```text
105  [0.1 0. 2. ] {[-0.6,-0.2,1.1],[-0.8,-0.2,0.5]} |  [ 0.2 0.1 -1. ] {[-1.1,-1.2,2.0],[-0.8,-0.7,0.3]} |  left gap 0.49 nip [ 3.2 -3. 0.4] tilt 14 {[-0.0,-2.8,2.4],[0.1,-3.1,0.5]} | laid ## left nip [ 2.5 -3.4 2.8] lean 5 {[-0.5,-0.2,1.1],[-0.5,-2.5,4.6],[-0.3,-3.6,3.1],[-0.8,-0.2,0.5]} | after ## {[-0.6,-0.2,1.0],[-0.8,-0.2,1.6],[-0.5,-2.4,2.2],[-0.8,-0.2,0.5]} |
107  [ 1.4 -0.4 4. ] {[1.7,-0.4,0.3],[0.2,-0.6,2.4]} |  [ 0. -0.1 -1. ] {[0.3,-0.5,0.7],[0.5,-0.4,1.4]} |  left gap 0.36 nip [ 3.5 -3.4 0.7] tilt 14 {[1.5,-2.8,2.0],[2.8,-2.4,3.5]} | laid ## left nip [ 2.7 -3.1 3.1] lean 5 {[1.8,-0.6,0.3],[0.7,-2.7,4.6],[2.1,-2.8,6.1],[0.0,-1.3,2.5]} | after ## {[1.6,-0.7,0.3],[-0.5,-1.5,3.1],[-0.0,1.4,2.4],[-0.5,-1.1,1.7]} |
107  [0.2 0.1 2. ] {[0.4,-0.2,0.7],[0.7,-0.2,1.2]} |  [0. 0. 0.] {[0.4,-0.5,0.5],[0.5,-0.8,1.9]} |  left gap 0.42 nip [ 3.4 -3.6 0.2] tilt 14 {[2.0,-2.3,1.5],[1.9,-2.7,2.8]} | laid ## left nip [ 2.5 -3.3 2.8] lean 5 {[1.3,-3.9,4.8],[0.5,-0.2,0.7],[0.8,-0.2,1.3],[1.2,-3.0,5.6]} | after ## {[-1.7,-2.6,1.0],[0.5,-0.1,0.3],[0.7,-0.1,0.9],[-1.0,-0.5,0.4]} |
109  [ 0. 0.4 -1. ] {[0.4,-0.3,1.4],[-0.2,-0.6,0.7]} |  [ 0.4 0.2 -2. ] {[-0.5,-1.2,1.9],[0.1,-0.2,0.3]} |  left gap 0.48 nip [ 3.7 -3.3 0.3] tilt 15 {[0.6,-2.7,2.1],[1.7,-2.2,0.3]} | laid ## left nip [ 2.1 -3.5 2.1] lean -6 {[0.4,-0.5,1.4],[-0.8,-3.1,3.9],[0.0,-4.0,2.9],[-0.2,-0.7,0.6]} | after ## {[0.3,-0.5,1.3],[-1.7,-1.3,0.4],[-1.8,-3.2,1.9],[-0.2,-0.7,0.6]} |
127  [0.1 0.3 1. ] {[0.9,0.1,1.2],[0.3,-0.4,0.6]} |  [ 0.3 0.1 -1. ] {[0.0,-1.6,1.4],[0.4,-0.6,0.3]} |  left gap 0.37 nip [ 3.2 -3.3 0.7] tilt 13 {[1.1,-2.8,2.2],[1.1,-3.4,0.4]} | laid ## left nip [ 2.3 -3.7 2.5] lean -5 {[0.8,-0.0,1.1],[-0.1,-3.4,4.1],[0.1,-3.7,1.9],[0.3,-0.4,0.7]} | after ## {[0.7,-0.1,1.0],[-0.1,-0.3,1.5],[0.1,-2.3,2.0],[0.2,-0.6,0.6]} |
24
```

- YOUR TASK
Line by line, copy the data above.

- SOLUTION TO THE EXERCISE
```text
105  [0.1 0. 2. ] {[-0.6,-0.2,1.1],[-0.8,-0.2,0.5]} |  [ 0.2 0.1 -1. ] {[-1.1,-1.2,2.0],[-0.8,-0.7,0.3]} |  left gap 0.49 nip [ 3.2 -3. 0.4] tilt 14 {[-0.0,-2.8,2.4],[0.1,-3.1,0.5]} | laid ## left nip [ 2.5 -3.4 2.8] lean 5 {[-0.5,-0.2,1.1],[-0.5,-2.5,4.6],[-0.3,-3.6,3.1],[-0.8,-0.2,0.5]} | after ## {[-0.6,-0.2,1.0],[-0.8,-0.2,1.6],[-0.5,-2.4,2.2],[-0.8,-0.2,0.5]} |
107  [ 1.4 -0.4 4. ] {[1.7,-0.4,0.3],[0.2,-0.6,2.4]} |  [ 0. -0.1 -1. ] {[0.3,-0.5,0.7],[0.5,-0.4,1.4]} |  left gap 0.36 nip [ 3.5 -3.4 0.7] tilt 14 {[1.5,-2.8,2.0],[2.8,-2.4,3.5]} | laid ## left nip [ 2.7 -3.1 3.1] lean 5 {[1.8,-0.6,0.3],[0.7,-2.7,4.6],[2.1,-2.8,6.1],[0.0,-1.3,2.5]} | after ## {[1.6,-0.7,0.3],[-0.5,-1.5,3.1],[-0.0,1.4,2.4],[-0.5,-1.1,1.7]} |
107  [0.2 0.1 2. ] {[0.4,-0.2,0.7],[0.7,-0.2,1.2]} |  [0. 0. 0.] {[0.4,-0.5,0.5],[0.5,-0.8,1.9]} |  left gap 0.42 nip [ 3.4 -3.6 0.2] tilt 14 {[2.0,-2.3,1.5],[1.9,-2.7,2.8]} | laid ## left nip [ 2.5 -3.3 2.8] lean 5 {[1.3,-3.9,4.8],[0.5,-0.2,0.7],[0.8,-0.2,1.3],[1.2,-3.0,5.6]} | after ## {[-1.7,-2.6,1.0],[0.5,-0.1,0.3],[0.7,-0.1,0.9],[-1.0,-0.5,0.4]} |
109  [ 0. 0.4 -1. ] {[0.4,-0.3,1.4],[-0.2,-0.6,0.7]} |  [ 0.4 0.2 -2. ] {[-0.5,-1.2,1.9],[0.1,-0.2,0.3]} |  left gap 0.48 nip [ 3.7 -3.3 0.3] tilt 15 {[0.6,-2.7,2.1],[1.7,-2.2,0.3]} | laid ## left nip [ 2.1 -3.5 2.1] lean -6 {[0.4,-0.5,1.4],[-0.8,-3.1,3.9],[0.0,-4.0,2.9],[-0.2,-0.7,0.6]} | after ## {[0.3,-0.5,1.3],[-1.7,-1.3,0.4],[-1.8,-3.2,1.9],[-0.2,-0.7,0.6]} |
127  [0.1 0.3 1. ] {[0.9,0.1,1.2],[0.3,-0.4,0.6]} |  [ 0.3 0.1 -1. ] {[0.0,-1.6,1.4],[0.4,-0.6,0.3]} |  left gap 0.37 nip [ 3.2 -3.3 0.7] tilt 13 {[1.1,-2.8,2.2],[1.1,-3.4,0.4]} | laid ## left nip [ 2.3 -3.7 2.5] lean -5 {[0.8,-0.0,1.1],[-0.1,-3.4,4.1],[0.1,-3.7,1.9],[0.3,-0.4,0.7]} | after ## {[0.7,-0.1,1.0],[-0.1,-0.3,1.5],[0.1,-2.3,2.0],[0.2,-0.6,0.6]} |
24
```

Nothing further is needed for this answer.